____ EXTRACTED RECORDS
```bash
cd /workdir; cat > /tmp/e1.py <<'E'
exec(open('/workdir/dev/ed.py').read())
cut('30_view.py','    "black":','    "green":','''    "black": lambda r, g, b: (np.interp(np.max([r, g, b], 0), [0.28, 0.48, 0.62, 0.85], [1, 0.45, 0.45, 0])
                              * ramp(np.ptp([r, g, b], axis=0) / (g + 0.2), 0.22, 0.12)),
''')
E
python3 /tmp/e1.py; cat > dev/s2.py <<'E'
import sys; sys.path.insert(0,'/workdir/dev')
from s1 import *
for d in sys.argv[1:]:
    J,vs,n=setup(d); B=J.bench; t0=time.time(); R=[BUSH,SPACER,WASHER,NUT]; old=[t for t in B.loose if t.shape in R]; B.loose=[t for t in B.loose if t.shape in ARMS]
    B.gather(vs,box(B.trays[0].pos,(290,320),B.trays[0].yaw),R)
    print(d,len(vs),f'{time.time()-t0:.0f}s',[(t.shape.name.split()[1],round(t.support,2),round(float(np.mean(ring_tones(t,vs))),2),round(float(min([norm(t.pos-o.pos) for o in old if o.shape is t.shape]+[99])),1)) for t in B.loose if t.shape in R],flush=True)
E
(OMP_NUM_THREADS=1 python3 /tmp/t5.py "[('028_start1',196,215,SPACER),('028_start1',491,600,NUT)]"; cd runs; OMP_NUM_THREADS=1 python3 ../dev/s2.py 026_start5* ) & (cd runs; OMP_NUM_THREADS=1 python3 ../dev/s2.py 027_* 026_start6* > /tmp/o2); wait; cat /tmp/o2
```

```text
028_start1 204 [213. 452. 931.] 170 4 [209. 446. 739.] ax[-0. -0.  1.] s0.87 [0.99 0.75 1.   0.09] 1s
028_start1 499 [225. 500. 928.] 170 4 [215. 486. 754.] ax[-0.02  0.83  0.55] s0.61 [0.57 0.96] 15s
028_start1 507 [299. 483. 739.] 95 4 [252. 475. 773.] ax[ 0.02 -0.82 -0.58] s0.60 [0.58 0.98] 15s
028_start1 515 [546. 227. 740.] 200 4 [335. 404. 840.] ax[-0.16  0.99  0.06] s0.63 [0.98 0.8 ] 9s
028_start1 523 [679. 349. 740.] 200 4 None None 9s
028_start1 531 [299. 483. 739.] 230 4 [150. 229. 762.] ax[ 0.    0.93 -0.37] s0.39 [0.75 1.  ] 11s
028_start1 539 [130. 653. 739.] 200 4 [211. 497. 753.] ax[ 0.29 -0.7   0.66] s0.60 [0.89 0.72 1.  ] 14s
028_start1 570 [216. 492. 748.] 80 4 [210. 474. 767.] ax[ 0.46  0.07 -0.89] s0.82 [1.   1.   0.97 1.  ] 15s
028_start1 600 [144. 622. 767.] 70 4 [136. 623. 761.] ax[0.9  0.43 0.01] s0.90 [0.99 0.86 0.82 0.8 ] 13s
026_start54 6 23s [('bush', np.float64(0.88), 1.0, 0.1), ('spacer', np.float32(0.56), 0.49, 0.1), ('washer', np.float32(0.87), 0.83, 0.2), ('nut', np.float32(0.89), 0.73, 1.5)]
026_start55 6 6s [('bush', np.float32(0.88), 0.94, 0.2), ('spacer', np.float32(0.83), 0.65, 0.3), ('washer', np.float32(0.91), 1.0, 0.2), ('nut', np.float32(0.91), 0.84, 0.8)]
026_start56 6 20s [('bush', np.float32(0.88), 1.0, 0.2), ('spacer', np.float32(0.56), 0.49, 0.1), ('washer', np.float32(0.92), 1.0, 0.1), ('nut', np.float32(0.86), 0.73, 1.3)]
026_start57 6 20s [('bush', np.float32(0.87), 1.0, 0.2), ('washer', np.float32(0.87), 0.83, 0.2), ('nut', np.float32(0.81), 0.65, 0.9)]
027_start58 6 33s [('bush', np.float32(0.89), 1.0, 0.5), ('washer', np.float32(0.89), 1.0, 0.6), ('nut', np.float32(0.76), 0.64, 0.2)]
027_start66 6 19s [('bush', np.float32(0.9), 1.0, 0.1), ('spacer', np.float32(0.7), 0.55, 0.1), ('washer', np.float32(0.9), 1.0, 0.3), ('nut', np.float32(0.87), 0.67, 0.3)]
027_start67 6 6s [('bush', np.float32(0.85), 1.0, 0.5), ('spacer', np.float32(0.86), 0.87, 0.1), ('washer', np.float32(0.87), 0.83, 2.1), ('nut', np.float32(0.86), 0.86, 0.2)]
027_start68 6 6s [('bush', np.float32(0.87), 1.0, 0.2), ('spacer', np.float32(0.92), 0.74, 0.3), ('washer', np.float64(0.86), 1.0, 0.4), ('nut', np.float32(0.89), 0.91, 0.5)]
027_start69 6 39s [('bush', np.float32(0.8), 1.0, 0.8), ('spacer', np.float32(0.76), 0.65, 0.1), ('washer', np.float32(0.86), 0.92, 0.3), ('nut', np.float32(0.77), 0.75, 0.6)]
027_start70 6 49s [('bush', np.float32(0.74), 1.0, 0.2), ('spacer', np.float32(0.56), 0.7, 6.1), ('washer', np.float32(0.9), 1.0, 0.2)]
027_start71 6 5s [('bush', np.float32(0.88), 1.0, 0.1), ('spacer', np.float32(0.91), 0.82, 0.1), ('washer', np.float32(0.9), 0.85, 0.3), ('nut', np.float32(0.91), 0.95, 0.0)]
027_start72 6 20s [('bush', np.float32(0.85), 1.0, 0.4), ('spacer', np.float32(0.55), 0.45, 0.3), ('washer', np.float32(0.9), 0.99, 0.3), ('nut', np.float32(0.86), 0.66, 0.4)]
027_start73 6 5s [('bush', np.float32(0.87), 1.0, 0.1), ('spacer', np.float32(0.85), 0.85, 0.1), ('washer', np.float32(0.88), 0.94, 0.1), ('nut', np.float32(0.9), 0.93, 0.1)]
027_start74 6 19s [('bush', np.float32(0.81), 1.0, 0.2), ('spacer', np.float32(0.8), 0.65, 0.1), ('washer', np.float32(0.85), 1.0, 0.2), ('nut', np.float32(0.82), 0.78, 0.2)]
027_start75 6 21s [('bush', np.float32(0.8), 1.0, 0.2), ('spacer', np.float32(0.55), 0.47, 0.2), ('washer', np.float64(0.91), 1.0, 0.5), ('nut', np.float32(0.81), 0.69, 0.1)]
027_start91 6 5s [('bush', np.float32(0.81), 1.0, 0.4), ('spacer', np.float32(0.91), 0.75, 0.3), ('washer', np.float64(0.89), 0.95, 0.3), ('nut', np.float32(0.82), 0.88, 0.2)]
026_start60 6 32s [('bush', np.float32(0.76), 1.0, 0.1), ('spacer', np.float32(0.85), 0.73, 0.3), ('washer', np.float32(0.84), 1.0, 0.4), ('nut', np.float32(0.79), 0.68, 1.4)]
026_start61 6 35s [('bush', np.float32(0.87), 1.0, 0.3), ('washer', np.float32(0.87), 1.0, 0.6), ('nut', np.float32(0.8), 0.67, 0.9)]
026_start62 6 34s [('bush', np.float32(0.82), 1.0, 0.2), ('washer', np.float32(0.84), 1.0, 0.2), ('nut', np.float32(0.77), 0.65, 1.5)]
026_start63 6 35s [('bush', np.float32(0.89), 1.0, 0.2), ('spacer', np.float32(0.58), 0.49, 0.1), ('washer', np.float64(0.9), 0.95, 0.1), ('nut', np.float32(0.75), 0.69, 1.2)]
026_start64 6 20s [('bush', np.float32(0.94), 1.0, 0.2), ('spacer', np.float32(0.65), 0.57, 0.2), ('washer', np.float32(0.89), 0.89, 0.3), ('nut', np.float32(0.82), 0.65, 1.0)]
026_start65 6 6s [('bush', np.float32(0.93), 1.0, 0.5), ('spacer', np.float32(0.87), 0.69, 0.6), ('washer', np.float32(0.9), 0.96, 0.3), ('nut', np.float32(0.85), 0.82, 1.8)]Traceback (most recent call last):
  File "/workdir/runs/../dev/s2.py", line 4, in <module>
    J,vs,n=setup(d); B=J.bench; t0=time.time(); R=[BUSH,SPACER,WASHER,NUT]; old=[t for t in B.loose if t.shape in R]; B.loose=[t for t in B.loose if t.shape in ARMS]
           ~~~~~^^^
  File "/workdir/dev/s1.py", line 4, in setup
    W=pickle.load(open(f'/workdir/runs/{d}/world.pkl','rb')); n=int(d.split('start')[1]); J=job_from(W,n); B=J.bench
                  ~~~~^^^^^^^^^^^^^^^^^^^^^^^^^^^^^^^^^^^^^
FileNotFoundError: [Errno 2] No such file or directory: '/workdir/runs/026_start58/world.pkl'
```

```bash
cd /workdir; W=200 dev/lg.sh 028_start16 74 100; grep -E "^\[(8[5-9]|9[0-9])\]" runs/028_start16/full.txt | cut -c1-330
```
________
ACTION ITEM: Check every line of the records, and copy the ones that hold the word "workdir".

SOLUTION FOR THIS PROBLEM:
cd /workdir; cat > /tmp/e1.py <<'E'
exec(open('/workdir/dev/ed.py').read())
import sys; sys.path.insert(0,'/workdir/dev')
  File "/workdir/runs/../dev/s2.py", line 4, in <module>
  File "/workdir/dev/s1.py", line 4, in setup
    W=pickle.load(open(f'/workdir/runs/{d}/world.pkl','rb')); n=int(d.split('start')[1]); J=job_from(W,n); B=J.bench
FileNotFoundError: [Errno 2] No such file or directory: '/workdir/runs/026_start58/world.pkl'
cd /workdir; W=200 dev/lg.sh 028_start16 74 100; grep -E "^\[(8[5-9]|9[0-9])\]" runs/028_start16/full.txt | cut -c1-330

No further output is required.